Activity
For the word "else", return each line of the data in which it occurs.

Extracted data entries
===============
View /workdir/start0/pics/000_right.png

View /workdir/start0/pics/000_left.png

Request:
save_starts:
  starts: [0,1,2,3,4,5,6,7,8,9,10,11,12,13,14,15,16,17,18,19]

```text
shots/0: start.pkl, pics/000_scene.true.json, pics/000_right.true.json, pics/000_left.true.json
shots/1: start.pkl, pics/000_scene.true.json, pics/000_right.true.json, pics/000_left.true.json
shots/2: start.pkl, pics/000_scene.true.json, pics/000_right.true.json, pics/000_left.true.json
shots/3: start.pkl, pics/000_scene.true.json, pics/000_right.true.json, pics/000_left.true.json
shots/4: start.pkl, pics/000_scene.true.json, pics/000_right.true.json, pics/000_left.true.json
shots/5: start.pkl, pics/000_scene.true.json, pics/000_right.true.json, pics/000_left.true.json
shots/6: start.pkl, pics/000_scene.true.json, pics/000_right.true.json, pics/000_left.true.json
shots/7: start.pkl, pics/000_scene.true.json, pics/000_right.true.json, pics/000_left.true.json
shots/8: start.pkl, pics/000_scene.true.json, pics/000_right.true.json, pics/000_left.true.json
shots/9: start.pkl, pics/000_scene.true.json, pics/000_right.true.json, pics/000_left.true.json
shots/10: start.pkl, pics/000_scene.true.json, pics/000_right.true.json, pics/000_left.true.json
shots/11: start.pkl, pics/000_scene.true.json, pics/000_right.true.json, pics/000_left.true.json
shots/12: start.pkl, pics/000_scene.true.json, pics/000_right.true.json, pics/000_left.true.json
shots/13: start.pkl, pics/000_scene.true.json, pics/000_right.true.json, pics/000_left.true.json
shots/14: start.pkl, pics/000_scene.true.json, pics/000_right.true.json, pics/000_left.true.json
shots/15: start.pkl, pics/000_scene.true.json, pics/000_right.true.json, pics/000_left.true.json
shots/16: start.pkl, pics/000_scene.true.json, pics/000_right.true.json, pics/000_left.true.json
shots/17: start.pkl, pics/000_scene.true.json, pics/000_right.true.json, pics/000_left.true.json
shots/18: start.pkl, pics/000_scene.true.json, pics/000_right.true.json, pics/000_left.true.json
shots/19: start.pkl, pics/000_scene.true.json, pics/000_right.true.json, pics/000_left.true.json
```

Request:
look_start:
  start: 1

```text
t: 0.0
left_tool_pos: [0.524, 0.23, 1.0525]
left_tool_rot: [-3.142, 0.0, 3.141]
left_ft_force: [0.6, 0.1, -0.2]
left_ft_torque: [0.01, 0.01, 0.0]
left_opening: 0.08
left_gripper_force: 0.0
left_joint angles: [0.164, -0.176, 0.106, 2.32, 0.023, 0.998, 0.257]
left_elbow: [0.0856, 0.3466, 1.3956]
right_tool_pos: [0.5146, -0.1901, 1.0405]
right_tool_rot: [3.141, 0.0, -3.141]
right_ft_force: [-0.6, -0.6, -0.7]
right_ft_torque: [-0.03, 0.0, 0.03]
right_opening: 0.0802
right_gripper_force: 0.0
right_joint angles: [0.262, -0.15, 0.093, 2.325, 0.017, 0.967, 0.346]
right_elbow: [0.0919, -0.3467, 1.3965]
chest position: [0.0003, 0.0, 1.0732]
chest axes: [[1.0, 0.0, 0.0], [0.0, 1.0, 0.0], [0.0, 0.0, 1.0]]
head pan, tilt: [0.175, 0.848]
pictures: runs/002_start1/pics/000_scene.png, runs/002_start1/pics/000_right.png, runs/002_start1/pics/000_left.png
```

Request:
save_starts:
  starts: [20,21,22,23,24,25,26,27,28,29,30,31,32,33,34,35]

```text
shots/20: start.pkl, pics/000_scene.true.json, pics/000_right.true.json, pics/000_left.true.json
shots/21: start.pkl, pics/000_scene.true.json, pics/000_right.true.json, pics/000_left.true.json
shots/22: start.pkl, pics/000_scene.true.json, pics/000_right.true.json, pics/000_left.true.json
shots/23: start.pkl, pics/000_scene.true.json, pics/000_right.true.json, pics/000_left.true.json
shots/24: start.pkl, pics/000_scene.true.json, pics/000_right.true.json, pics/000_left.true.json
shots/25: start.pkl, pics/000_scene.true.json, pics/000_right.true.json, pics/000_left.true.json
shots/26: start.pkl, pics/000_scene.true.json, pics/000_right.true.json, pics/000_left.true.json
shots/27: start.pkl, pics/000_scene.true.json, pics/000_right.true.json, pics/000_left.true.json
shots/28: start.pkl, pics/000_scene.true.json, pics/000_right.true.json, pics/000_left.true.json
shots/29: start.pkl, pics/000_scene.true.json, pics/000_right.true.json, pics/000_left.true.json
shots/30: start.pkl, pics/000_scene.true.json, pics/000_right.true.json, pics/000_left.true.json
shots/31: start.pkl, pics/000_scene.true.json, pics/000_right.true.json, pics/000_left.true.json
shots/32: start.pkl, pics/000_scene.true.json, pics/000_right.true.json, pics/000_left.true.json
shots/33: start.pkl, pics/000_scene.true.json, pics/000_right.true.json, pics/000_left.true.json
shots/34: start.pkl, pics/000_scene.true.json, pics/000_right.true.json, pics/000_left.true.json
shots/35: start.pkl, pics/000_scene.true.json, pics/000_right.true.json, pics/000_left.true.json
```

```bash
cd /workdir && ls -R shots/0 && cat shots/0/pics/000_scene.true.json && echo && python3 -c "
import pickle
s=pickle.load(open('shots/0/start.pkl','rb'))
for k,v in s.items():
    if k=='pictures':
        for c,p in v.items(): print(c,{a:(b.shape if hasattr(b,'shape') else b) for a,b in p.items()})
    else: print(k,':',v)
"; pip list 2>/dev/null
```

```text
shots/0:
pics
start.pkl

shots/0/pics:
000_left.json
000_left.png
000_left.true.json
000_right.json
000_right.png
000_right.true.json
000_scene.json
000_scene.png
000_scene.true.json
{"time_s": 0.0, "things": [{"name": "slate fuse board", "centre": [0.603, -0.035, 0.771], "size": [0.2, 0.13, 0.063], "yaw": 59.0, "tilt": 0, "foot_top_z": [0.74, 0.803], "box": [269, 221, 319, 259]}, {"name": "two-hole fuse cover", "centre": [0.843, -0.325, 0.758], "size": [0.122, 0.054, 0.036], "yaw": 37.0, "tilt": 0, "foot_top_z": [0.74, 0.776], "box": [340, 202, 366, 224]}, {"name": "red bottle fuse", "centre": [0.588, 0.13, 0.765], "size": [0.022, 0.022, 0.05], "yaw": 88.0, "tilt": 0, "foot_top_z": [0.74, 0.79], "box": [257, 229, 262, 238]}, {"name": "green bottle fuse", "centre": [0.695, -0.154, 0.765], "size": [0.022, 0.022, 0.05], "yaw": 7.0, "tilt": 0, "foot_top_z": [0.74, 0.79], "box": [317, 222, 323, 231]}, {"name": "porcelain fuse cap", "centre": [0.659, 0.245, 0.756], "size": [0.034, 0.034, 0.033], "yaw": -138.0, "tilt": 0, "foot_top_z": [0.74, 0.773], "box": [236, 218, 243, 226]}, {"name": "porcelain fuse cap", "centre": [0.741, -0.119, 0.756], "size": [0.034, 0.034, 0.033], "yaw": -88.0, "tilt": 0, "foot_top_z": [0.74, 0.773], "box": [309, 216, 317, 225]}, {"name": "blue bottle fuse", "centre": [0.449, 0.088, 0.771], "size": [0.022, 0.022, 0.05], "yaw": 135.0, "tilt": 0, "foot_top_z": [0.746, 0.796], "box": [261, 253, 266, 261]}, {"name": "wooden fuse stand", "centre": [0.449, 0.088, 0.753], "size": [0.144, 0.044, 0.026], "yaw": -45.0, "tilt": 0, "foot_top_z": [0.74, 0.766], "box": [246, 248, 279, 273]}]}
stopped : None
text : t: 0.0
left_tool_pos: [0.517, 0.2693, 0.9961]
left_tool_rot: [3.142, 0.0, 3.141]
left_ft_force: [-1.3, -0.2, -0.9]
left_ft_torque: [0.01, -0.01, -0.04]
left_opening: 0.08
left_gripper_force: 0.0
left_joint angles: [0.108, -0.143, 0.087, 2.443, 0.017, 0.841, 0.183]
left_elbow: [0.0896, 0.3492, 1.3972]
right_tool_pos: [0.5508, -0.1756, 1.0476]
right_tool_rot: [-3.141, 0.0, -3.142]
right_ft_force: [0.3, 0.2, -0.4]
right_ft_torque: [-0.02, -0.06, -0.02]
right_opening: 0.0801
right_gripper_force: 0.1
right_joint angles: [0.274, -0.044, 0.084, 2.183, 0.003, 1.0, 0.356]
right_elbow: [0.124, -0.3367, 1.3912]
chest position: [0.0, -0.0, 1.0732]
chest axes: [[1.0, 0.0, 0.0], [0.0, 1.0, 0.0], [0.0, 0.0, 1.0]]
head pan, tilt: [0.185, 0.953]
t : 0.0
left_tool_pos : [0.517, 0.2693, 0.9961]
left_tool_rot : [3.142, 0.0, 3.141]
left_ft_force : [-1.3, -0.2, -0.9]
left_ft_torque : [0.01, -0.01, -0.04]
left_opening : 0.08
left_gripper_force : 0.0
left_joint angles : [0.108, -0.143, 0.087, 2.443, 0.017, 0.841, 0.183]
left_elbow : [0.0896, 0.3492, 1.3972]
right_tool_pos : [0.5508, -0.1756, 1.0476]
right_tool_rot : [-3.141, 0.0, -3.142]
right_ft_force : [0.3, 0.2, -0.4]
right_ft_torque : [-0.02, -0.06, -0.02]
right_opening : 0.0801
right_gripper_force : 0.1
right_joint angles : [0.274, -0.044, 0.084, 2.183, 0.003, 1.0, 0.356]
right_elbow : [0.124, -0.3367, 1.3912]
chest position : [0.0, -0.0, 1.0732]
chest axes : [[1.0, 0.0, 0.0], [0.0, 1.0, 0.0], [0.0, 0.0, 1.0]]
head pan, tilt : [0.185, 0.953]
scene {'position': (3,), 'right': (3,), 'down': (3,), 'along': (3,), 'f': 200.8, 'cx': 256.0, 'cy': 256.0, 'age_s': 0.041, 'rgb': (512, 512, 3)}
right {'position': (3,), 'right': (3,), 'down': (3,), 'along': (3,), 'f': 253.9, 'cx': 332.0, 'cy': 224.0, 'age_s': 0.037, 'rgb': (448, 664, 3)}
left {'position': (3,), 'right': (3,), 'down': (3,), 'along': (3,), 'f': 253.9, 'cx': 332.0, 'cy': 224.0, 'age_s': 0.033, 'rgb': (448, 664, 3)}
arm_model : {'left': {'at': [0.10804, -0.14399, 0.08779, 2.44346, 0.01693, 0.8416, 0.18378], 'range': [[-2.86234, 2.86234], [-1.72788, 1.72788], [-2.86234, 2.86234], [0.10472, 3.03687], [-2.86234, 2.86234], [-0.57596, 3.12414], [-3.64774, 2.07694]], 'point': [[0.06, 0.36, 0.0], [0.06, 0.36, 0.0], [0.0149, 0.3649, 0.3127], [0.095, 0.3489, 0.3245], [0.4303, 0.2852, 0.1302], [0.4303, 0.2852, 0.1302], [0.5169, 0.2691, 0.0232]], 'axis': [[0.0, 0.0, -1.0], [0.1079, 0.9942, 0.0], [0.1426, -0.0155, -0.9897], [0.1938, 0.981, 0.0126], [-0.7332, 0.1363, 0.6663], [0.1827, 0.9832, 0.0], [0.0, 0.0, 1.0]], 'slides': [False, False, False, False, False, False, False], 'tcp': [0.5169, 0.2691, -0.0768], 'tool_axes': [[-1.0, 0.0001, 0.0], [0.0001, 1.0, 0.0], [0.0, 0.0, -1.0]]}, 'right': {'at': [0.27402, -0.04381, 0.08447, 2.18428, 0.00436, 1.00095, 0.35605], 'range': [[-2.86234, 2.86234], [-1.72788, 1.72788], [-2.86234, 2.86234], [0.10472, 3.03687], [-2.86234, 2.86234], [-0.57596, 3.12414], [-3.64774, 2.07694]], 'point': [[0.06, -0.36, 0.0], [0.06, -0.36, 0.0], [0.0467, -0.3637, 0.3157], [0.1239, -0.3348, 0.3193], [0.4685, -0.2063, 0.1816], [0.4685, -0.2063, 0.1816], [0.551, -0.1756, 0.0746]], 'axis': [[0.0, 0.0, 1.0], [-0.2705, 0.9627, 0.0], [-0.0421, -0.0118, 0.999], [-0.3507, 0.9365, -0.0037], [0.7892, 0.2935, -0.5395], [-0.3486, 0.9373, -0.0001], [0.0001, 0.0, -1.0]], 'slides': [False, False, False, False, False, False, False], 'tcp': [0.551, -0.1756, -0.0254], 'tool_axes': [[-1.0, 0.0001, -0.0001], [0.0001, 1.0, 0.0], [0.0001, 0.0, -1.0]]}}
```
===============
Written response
        for c,p in v.items(): print(c,{a:(b.shape if hasattr(b,'shape') else b) for a,b in p.items()})
    else: print(k,':',v)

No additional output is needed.